For more than 100 years, Weeks Medical Center has provided critical medical services to the Coös (NH) and Essex (VT) county communities it serves. Residents and seasonal visitors from Whitefield, Dalton, Jefferson, Lancaster, Groveton, Stark, Stratford in New Hampshire and Guildhall, Lunenburg, Maidstone in Vermont, are secure in the knowledge that excellent medical care is nearby. Hikers, skiers, and snowmobilers, visitors to the Mountain View Grand and Mount Washington hotels, motels, campgrounds, and local attractions such as Santa’s Village, have also benefited from the medical services available at Weeks Medical Center.

Since 1913, there has been a designated hospital in Lancaster. Dr. Homer B. Smith established a clinic in a home on Main Street between the P. J. Noyes Building and St. Paul’s Episcopal Church. The second floor of the elm-tree shaded white frame structure had a laboratory, a 10-bed ward, rooms for maternity, surgery, and sterilizing equipment, as well as a kitchen, laundry, dining, and sleeping rooms for nurses and other employees. Dr. Smith’s office and living rooms were located on the ground floor.

Beatrice D. Weeks

In 1919, the community-based Lancaster Hospital Association formed and was supported by community funds and private donations. From then until 1947, the Lancaster Hospital provided patient care to the community. After the death of Beatrice Dowse Weeks in July 1945, her husband, Massachusetts senator Sinclair Weeks and his six children, Frances W. Hallowell, John W. Weeks, Martha W. Sherrill, Sinclair Weeks Jr, William D. Weeks, and Beatrice W. Bast, built a new hospital for the area in her memory. Beatrice D. Weeks Memorial Hospital opened in December 1947 designed by well-known Boston architect William Perry of Perry, Shaw and Hepburn. Members of the communities of Lancaster, Groveton, Guildhall, Northumberland, Percy, and Stark joined with family and friends of Beatrice Weeks to outfit the hospital’s patient service areas, laboratories, wards, operating rooms, maternity areas, kitchen and dining room, and staff facilities.

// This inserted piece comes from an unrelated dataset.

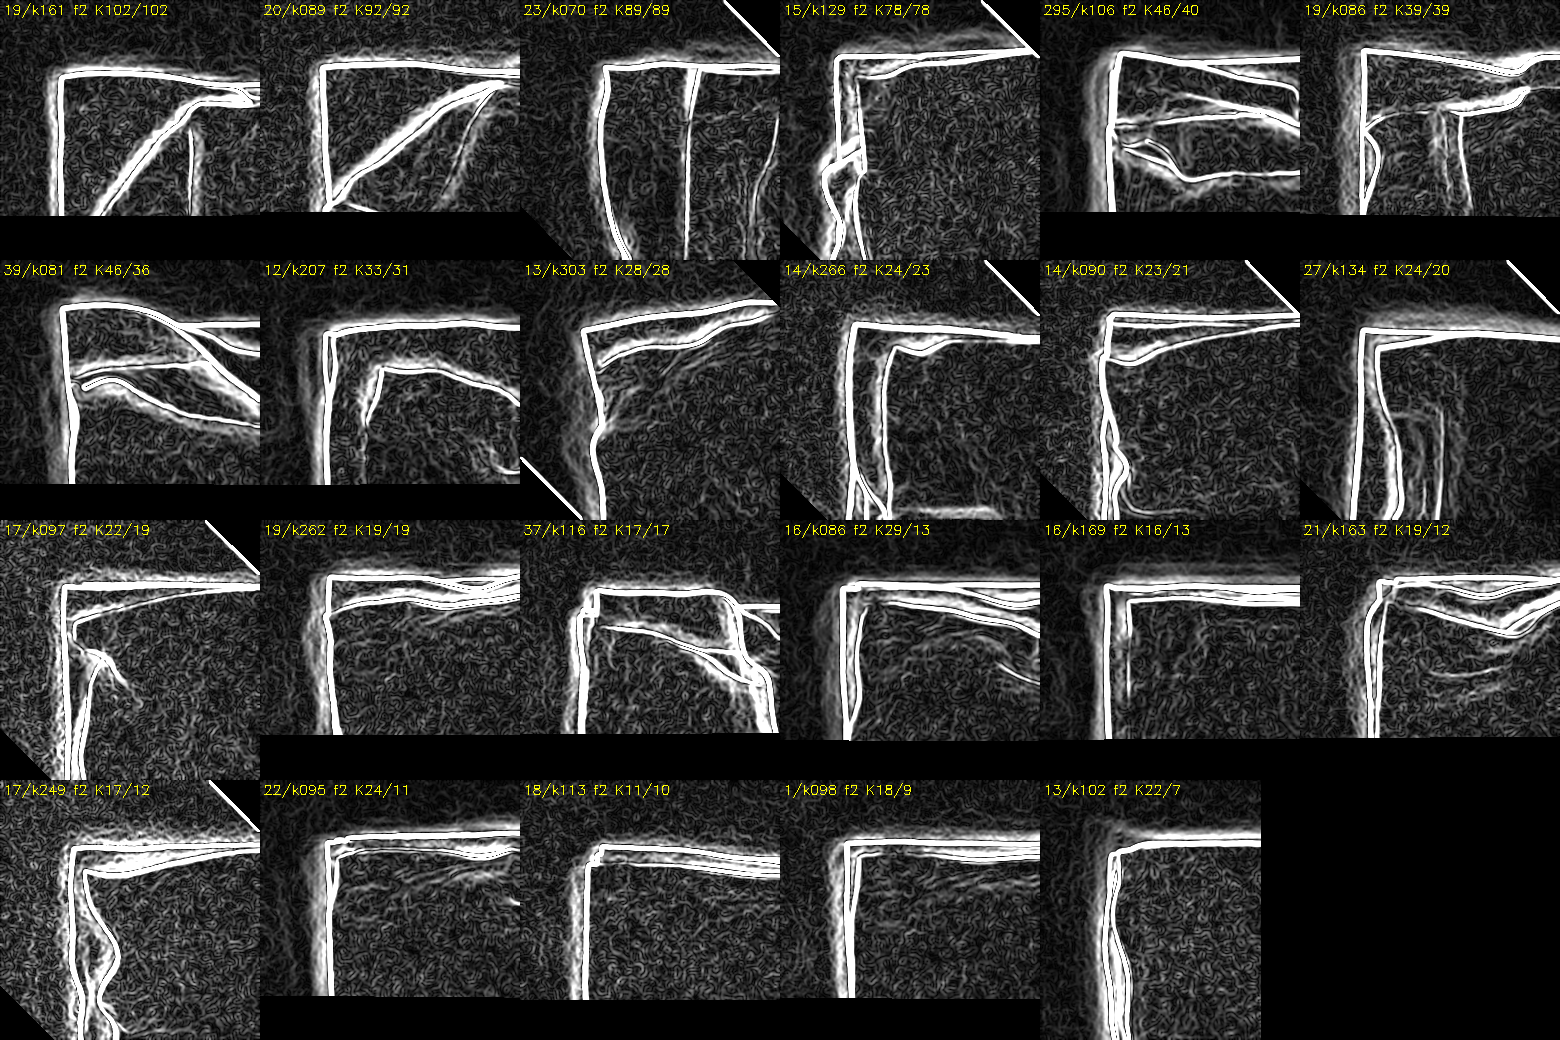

Over time, the needs of the community required expansion to continue to provide the highest quality medical care. In 1958, James L. Dow, owner of P. J. Noyes Co., and the community added the Dow Wing to the north of the original building. The 10-bed Weeks-Crawford Skilled Nursing Facility opened in 1968, named for Jane T. Weeks, second wife of Sinclair Weeks, and Frederick Erastus Crawford of Guildhall, father of Frederick C. Crawford, president of TRW, Inc. It was the only Medicare-approved skilled nursing facility in Coös County at the time. In 1970 and 1989, renovations provided space for x-ray technology, physical and occupational therapy, and emergency admissions. The non-denominational Busi Chapel, near the Beatrice D. Weeks Room, was added in 1990 to provide a space for comfort and reflection for families of patients. Weeks Medical Center was formed in 1993 by the Lancaster Hospital Association and the Regional Medical Professional Association, a local physicians practice. The ongoing need for improved patient services required renovations and a new covered entrance to Weeks Medical Center in 2000.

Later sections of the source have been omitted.